The document is given more than the usual amount of decoration—often with colored ribbons and shiny seals—solely for the purpose of impressing bureaucrats. The term, used by academics and sometimes by government officials, is meant to disparage the bureaucrats, who are usually located in another country. The first word (dago) is an ethnic slur for Italians (and sometimes Spaniards and Latin Americans), but dago dazzlers have been used in other countries, including China.
Dago dazzlers were created as early as the late 19th century in the United States, but examples have been referred to in recent decades. Published references nowadays are often accompanied by a statement by the writer that the word "dago" in the term is an ethnic slur.
In 1898, when United States Department of Agriculture scientist David Fairchild left the United States for a plant-collecting expedition in Europe and Asia, he was equipped with letters of introduction and enormous certificates of identification. "The papers," Fairchild recalled, "were wonderful creations, hand-printed on parchment, bedecked with ribbons, and emblazoned with the gold seal of the Department of Agriculture. Nothing the Department of State ever produced could compare with them, and they soon became affectionately known as 'Dago Dazzlers.'" [1]
A. Lawrence Lowell, president of Harvard University, in 1920 gave a minor university official, Reginald Coggeshall, a dago dazzler "with a great gold seal of the University", according to the recipient. [2]

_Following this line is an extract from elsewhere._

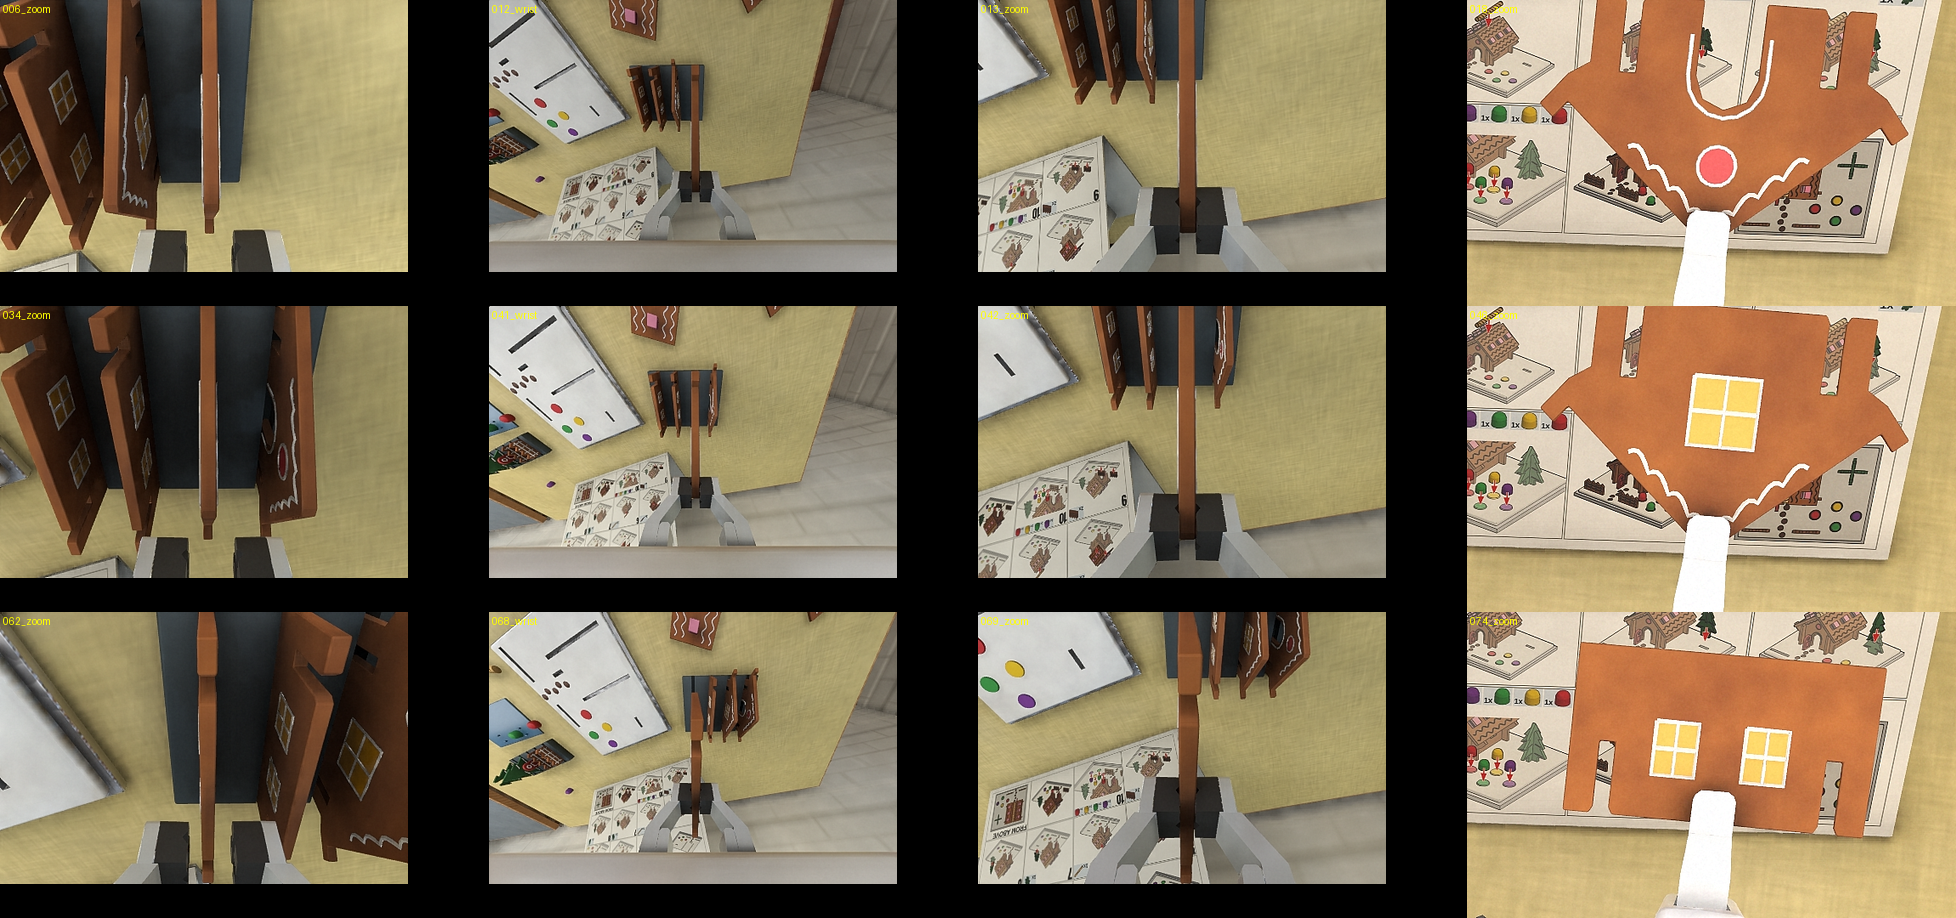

In August 1929, an associate of Lincoln Kirstein had "what she called her 'Dago Dazzler'. Bearing the gold stamp of Harvard, this official looking piece of paper identified its bearer as a worthy and accredited scholar of art history who should be permitted to see any and all artworks, whether they were sequestered in private houses, or locked in minor chapels." In that situation, the bearer presented her document to a doorman at a private villa in Venice, and the villa's owner soon let her and her two companions inside to inspect frescos. [3]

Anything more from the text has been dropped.